Along the way I had to solve a few interesting challenges, which I will uncover in the following sections.

Calculating Trace Statuses

As explained in the Parity’s Trace Module Wiki:

The traceAddress field of all returned traces, gives the exact location in the call trace [index in root, index in first CALL, index in second CALL, …].

i.e. if the trace is:


then it should look something like:

[ {A: []}, {B: [0]}, {G: [0, 0]}, {C: [1]}, {G: [1, 0]} ]

Parity also provides an error string for each trace in case it failed. Unfortunately it doesn’t account for the top-level trace failures. For example, if the call to C in the example above succeeded, but the top-level call to A failed due to say out-of-gas error, then the trace for the call to C will not return any error with it.

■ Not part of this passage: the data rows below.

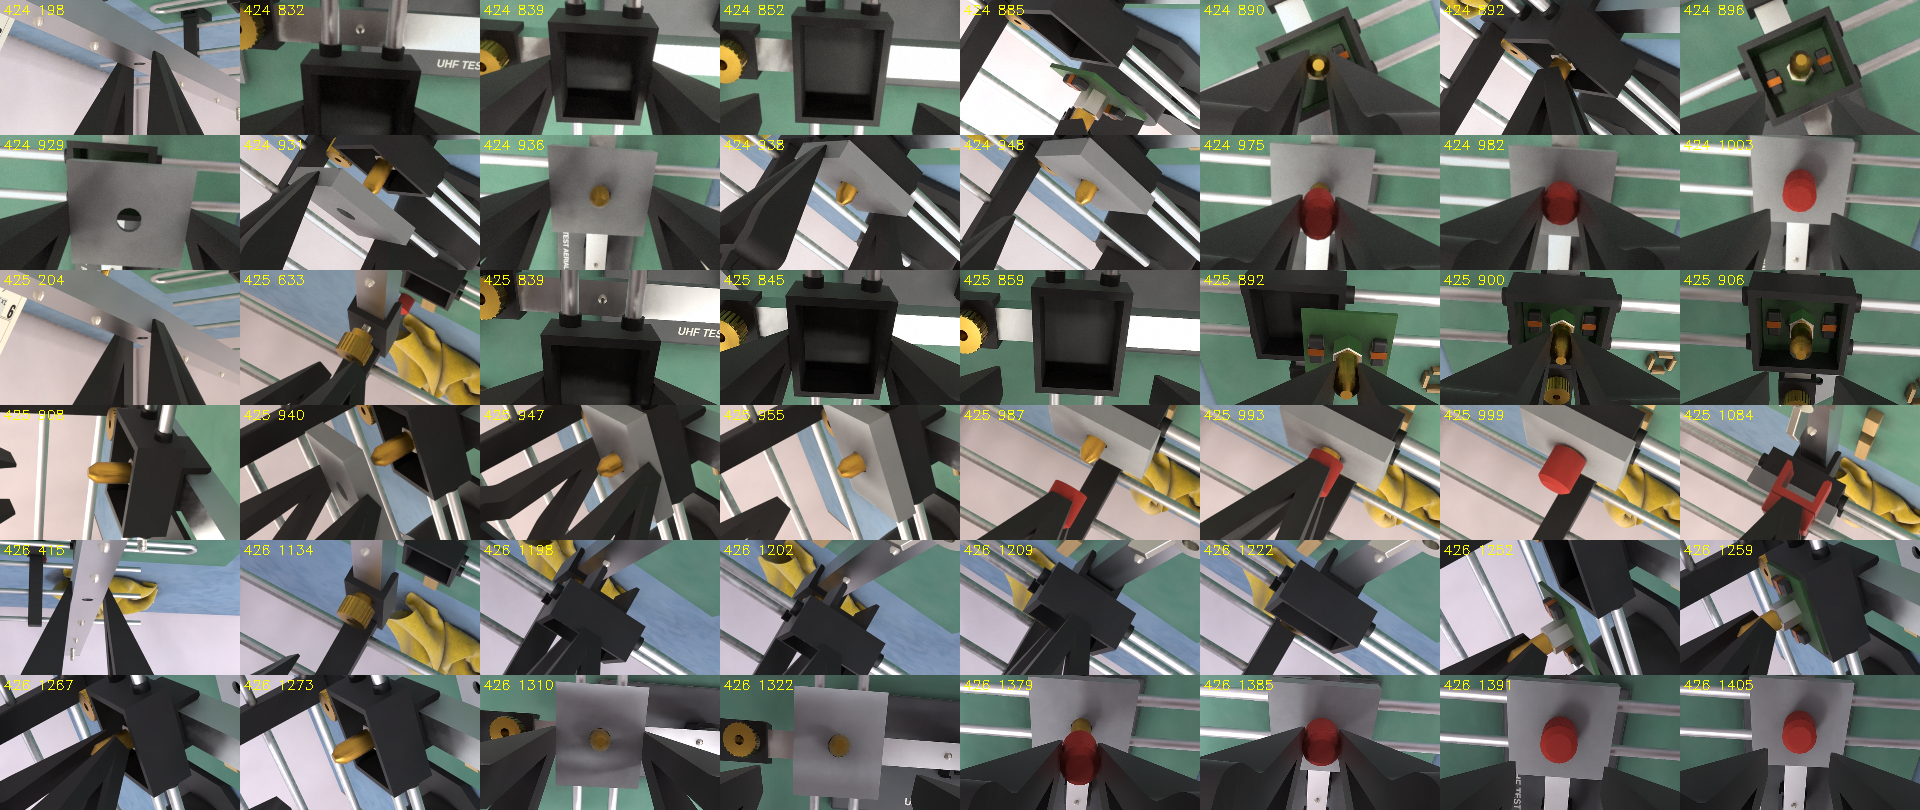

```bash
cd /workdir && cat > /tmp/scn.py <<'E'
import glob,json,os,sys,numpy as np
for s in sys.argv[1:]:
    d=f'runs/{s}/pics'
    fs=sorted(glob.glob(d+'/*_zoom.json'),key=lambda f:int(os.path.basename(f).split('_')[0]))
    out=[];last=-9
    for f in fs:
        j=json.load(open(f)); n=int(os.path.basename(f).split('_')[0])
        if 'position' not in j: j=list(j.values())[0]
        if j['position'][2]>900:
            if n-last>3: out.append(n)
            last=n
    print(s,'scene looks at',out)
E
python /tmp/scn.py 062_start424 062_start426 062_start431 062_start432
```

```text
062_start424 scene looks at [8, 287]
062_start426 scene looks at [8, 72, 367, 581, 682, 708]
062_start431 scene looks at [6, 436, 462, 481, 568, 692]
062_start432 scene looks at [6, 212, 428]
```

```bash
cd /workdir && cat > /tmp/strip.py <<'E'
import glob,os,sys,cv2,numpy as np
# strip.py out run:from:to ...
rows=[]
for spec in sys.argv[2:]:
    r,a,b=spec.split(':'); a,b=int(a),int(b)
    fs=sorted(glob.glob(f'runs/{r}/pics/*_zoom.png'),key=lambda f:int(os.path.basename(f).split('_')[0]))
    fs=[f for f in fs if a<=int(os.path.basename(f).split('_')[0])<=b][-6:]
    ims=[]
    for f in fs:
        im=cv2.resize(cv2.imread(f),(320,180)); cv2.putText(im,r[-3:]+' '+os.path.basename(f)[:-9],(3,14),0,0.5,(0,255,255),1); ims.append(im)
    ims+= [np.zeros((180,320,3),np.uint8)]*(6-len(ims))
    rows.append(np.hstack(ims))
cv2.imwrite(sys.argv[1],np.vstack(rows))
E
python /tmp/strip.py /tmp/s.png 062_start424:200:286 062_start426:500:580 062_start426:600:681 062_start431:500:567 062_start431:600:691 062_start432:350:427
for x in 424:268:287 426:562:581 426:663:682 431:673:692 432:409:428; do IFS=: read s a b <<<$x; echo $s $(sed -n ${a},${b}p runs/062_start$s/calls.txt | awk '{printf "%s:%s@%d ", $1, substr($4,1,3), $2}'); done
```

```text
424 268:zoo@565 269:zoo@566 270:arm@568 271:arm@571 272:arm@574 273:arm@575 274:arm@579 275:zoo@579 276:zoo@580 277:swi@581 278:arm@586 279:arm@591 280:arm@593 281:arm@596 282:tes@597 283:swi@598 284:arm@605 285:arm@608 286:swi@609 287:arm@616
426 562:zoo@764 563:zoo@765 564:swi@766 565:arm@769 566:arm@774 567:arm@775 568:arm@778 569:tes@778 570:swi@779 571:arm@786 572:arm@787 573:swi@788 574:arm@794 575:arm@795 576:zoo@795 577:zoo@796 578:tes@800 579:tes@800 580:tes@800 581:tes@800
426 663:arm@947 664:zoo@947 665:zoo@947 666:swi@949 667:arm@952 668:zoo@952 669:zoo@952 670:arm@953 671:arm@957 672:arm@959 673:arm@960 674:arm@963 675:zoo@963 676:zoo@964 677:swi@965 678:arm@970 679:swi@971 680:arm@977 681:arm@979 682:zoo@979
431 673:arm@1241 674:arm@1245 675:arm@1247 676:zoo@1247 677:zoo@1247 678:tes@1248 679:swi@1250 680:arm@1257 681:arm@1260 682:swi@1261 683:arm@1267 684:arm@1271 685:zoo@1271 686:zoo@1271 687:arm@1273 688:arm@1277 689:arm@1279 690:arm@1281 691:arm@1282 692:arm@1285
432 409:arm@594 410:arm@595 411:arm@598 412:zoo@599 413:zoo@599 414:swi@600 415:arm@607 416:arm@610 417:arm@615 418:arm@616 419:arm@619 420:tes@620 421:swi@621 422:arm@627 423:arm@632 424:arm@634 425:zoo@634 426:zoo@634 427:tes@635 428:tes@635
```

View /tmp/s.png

This is problematic because any state changes in the call, including Ether transfers, are reverted. We want to filter out such nested calls that look like successes in the traces but actually were reverted due to top-level trace failures.

Your first thought may be to reconstruct the call tree from the flat traces returned by Parity, for each call traverse up the tree and see if any top-level calls failed, set the status for each call accordingly.

Another solution, which I ended up using, is to first query all failed traces, then find all their child traces and mark them as failures. This is easily done in BigQuery with the following SQL: https://github.com/blockchain-etl/ethereum-etl-airflow/blob/master/dags/resources/stages/enrich/sqls/traces.sql

The status field is 0 when the trace succeeded, and 1 when it failed due to any operation that can cause the call itself or any top-level call to revert. This is consistent with the status field in transaction receipts.

Handling Irregular State Changes in DAO Fork

If you simply query balances from the traces returned by Parity, these two addresses will come up at the top:

In reality, the above addresses have only 7 Wei each, on the day of writing. If you google them you will encounter this post about the DAO fork by Vitalik Buterin https://blog.ethereum.org/2016/07/20/hard-fork-completed/. Here is the summary:

Block 1920000 contained the execution of an irregular state change which transferred ~12 million ETH from the “Dark DAO” and “Whitehat DAO” contracts into the WithdrawDAO recovery contract.

The full specification of the changes is in this EIP https://github.com/ethereum/EIPs/blob/master/EIPS/eip-779.md.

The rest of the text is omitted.